By Muhammad Auwal Ibrahim
Nigeria is burning. We have to stop it. We can’t afford to lose our dear nation. But who can be of help? The media has a critical role in extinguishing the fire before it goes out of hand.
Information is power, thereby making the media a powerful tool for sending persuasive messages. The more the messages flow in our societies, the higher their ability to shape public discourse. Media is a powerful tool used in shaping public opinion and thereby changing the way people behave, think, and even live sometimes. Unfortunately, the power elites often use it to achieve their aims. In present-day Nigeria, where things are still falling apart, are the media organisations playing a positive or negative role?
The media has the role of information dissemination, which is accurate, factual and unbiased to a large and scattered audience. Terrorism and insecurity information is not an exception. Therefore, the media should accurately inform the people about future threats, chaos and fear of terror attacks and how to avert them, should they occur.
Also, the media plays a critical role in every society by holding leaders accountable, especially in times of crisis. However, it should be noted that it is not lawful in any way for the media to undermine national security in the process of discharging such responsibilities.
Furthermore, it is no gainsaying that the media have to build a nation and not destroy its existing pillars. The media, in other words, can be said to be fire extinguishers and not fire fuel. Through this process, the media can only promote national security and harmony.
The media can give several contributions to national growth and development if properly managed. However, when the reverse is the case, they will contribute to national underdevelopment or worse.

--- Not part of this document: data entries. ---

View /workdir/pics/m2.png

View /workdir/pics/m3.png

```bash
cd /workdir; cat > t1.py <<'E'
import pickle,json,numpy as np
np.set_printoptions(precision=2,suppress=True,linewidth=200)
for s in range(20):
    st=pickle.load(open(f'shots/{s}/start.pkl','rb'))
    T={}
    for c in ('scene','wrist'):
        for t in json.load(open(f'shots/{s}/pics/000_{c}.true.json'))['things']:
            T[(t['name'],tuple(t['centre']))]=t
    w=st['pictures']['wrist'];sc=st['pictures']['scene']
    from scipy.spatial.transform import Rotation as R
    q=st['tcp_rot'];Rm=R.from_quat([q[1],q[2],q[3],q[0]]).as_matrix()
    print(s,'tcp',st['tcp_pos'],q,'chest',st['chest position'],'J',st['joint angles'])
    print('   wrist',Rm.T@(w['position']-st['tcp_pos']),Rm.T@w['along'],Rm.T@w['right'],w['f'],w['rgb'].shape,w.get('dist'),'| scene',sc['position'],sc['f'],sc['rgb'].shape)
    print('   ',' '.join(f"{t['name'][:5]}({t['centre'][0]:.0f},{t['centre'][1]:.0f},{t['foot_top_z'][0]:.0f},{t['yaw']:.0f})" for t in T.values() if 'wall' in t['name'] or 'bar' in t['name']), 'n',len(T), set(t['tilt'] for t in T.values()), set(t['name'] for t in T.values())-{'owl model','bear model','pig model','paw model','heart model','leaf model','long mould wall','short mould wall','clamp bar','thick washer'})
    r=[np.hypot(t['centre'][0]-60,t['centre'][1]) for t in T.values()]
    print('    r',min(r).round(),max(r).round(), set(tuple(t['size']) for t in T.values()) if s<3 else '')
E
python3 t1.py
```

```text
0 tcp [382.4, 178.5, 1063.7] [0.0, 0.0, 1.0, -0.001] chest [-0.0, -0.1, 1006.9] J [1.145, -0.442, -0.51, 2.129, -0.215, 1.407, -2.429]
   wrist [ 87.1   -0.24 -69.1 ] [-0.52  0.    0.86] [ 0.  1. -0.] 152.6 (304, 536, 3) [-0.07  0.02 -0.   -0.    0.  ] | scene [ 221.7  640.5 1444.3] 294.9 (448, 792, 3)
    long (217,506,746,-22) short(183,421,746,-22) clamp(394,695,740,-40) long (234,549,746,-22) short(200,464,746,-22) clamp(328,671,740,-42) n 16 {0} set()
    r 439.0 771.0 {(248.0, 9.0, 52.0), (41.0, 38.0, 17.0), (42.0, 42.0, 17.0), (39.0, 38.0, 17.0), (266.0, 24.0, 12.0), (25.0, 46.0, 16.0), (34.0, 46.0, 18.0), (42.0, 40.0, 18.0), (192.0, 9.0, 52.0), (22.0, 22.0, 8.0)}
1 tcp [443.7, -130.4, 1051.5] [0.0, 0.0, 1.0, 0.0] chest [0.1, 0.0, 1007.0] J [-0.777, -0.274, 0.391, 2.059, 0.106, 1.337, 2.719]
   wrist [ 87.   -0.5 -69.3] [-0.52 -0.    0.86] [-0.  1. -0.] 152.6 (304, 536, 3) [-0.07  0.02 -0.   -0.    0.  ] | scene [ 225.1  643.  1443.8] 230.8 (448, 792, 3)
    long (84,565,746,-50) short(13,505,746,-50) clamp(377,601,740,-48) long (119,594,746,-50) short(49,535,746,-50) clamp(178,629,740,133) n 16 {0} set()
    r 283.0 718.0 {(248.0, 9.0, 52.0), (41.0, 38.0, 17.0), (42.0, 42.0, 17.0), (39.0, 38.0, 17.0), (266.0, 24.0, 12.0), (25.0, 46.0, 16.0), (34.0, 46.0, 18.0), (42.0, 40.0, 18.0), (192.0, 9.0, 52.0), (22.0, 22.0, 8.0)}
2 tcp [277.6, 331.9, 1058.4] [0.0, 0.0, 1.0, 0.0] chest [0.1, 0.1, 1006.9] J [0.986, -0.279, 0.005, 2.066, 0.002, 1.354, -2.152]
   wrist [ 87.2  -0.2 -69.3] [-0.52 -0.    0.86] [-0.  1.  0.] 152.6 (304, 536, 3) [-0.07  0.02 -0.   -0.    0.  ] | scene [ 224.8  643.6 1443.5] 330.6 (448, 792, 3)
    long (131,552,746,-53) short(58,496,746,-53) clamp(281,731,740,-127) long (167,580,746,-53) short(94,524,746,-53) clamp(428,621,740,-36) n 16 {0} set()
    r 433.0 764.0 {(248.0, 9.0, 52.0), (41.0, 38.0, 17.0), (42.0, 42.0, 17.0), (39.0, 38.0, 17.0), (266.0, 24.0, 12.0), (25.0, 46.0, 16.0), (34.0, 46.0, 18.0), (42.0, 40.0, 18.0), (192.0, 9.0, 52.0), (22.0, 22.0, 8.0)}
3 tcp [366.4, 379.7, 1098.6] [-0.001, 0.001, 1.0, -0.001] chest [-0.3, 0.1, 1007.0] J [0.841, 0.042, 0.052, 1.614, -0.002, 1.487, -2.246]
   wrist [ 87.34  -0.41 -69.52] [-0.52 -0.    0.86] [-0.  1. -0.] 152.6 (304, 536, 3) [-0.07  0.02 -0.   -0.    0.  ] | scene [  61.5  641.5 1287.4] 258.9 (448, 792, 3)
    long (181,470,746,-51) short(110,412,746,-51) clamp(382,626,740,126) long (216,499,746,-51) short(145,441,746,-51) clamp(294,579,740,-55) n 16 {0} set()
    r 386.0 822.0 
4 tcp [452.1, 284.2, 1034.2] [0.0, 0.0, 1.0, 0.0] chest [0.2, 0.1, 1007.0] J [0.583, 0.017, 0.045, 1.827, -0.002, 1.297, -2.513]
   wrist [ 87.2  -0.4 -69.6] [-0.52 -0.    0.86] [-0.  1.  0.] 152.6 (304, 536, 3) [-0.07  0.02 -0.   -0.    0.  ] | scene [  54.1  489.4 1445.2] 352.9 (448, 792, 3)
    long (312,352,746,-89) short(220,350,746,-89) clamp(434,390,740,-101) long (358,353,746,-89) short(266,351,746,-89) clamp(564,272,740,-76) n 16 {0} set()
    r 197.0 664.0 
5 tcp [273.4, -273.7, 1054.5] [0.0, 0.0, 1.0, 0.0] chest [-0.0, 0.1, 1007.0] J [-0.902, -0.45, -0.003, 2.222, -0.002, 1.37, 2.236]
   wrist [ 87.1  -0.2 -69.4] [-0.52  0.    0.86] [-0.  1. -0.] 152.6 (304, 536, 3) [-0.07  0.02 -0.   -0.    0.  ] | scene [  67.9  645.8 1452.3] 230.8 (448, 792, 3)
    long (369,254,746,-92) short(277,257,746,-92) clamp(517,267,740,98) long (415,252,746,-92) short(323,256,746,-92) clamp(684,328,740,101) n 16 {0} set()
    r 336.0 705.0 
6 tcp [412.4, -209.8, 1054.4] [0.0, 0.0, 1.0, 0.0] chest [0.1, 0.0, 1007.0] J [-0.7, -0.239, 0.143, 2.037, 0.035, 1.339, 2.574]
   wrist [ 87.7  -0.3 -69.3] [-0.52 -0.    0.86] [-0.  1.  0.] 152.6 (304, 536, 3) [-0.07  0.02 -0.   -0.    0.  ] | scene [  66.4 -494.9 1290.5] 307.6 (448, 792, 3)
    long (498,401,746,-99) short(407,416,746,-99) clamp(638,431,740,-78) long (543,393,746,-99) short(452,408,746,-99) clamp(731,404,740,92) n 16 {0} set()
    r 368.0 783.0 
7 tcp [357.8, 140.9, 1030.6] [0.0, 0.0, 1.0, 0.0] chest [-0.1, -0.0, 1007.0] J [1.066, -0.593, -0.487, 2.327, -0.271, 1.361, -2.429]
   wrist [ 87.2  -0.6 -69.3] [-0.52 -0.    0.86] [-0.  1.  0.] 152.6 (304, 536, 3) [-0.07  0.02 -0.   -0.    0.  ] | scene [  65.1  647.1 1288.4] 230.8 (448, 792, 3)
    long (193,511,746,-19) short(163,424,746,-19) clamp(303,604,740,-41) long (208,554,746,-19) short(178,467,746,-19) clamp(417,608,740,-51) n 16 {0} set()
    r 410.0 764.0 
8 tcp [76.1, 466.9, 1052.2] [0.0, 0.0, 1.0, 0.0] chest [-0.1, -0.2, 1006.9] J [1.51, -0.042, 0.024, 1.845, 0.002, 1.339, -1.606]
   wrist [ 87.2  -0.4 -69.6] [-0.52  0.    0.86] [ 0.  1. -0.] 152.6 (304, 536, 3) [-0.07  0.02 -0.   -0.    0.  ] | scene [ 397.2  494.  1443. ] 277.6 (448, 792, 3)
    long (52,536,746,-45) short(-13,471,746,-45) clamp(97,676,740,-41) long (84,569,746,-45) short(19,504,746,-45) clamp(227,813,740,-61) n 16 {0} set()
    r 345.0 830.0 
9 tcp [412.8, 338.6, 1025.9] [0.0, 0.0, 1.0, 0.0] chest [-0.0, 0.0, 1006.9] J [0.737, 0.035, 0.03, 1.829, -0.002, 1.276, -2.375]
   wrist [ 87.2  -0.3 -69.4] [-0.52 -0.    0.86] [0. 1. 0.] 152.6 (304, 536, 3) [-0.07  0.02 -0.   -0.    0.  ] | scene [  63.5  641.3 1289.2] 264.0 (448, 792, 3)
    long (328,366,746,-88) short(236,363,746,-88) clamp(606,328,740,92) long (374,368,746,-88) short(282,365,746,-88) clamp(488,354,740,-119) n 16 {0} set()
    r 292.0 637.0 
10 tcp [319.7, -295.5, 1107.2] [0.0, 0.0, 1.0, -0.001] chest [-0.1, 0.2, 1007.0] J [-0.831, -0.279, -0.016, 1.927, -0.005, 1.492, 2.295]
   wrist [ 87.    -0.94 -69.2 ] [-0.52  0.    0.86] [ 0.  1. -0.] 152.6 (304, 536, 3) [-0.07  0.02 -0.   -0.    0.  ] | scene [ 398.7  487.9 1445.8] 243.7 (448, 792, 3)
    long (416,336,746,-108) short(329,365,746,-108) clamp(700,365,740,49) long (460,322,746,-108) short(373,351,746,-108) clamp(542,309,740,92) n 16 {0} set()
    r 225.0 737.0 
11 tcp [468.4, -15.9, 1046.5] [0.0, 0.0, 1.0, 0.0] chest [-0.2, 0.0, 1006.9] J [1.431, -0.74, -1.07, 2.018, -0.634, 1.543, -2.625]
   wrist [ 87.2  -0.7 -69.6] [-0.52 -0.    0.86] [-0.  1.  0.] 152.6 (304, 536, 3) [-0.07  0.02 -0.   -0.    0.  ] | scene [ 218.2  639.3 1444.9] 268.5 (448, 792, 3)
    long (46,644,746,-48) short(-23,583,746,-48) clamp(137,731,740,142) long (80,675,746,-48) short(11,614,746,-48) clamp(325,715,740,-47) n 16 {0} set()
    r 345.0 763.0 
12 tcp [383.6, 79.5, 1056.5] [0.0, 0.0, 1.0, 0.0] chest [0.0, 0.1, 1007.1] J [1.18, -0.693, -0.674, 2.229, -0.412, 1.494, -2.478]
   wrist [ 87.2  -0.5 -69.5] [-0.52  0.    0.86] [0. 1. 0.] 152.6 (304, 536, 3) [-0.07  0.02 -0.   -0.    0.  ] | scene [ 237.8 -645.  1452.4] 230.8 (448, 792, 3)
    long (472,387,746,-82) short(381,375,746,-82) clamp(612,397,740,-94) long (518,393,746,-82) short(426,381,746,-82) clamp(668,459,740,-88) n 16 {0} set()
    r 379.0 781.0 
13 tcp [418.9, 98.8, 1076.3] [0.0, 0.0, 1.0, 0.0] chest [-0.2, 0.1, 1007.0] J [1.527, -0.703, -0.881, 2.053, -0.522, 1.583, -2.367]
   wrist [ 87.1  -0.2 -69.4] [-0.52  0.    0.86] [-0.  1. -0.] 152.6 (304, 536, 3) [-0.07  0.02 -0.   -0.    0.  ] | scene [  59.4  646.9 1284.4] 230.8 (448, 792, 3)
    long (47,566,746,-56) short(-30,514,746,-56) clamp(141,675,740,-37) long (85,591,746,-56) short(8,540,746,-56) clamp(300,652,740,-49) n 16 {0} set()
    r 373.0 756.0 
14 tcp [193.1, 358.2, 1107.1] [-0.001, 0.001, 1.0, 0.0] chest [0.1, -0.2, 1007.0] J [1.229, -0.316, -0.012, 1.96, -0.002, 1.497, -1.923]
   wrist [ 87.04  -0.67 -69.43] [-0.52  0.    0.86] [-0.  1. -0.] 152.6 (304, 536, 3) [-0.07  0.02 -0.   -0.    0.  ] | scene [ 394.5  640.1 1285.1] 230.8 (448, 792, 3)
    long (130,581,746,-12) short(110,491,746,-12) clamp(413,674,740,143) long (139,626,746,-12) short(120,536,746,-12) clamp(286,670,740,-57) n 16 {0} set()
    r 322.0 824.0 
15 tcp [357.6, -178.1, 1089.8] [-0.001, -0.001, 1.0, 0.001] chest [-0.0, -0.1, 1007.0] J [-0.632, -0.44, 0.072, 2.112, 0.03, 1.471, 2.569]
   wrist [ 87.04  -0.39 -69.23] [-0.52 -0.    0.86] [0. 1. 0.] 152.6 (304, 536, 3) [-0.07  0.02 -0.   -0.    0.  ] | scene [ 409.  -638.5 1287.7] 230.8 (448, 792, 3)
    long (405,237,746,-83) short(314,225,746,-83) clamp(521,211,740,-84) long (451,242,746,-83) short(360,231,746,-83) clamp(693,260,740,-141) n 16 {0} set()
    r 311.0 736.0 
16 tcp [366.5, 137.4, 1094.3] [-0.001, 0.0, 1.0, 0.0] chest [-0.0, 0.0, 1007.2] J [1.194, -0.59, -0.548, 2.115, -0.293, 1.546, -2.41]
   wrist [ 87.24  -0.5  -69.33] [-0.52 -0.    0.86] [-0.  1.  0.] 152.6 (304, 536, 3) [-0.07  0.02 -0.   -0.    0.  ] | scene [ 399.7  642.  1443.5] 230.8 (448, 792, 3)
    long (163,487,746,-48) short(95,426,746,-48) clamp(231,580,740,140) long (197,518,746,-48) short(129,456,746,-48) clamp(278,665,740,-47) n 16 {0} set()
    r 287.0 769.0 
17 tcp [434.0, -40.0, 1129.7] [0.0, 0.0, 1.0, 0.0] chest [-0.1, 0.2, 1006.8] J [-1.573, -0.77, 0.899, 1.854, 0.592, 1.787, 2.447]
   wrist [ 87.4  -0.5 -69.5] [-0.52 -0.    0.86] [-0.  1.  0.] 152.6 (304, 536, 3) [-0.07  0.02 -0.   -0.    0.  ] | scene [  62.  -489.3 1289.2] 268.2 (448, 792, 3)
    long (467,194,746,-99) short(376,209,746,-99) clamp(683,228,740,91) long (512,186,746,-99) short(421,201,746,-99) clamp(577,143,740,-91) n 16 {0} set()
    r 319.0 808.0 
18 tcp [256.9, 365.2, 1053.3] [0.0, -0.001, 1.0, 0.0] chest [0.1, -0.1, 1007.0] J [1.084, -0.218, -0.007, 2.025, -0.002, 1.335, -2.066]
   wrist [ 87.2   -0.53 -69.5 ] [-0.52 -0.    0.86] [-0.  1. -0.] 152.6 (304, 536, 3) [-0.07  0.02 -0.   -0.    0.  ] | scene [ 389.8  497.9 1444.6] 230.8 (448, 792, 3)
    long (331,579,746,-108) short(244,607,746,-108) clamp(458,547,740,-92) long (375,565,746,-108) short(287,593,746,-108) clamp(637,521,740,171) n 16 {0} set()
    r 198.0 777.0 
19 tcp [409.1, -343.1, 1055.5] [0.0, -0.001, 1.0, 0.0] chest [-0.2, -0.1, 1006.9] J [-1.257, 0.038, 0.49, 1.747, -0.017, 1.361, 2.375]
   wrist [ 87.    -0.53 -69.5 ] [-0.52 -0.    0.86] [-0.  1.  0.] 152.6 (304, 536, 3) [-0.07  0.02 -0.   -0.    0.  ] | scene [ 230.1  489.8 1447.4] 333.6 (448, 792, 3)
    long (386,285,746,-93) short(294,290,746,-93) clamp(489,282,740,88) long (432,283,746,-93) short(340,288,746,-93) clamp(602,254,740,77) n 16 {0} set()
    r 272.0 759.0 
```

It is evident in Nigeria today that some media houses have been diverted from their role to being used to spread hate speech and fake news, which may result in violence or more troubles than the one Nigeria currently battles now. Supporting violence, sensationalism, and hatred will do nothing but add to the already burning fire in this country. However, these are not the responsibilities of the media, and hence, they should take heed.
A veteran journalist, Kadarai Ahmed, said, “Despite numerous examples that exist which have proved, including not too long ago in Rwanda, that the conduct of the media can help in, starting, promoting and perpetuating violence and ethnic strife, we have turned a deaf ear to pleas to not become a tool that enables hate. But we have failed to heed these warnings.”
“We have given platforms to the worst among us, the extremists and the bloodthirsty. We have turned militia leaders and criminals into champions. Instead of us to lead a calm and rational discussion on the existential challenges we face with a view to promoting actionable solutions, we have succumbed to hysteria and the next exciting clickbait headline.”
Therefore, the media can positively contribute to the prevention of terrorism, insecurity, and other threats by specifically portraying how other nations responded to such scenarios and how it yielded positive outcomes without bias. In other words, it is known as development journalism.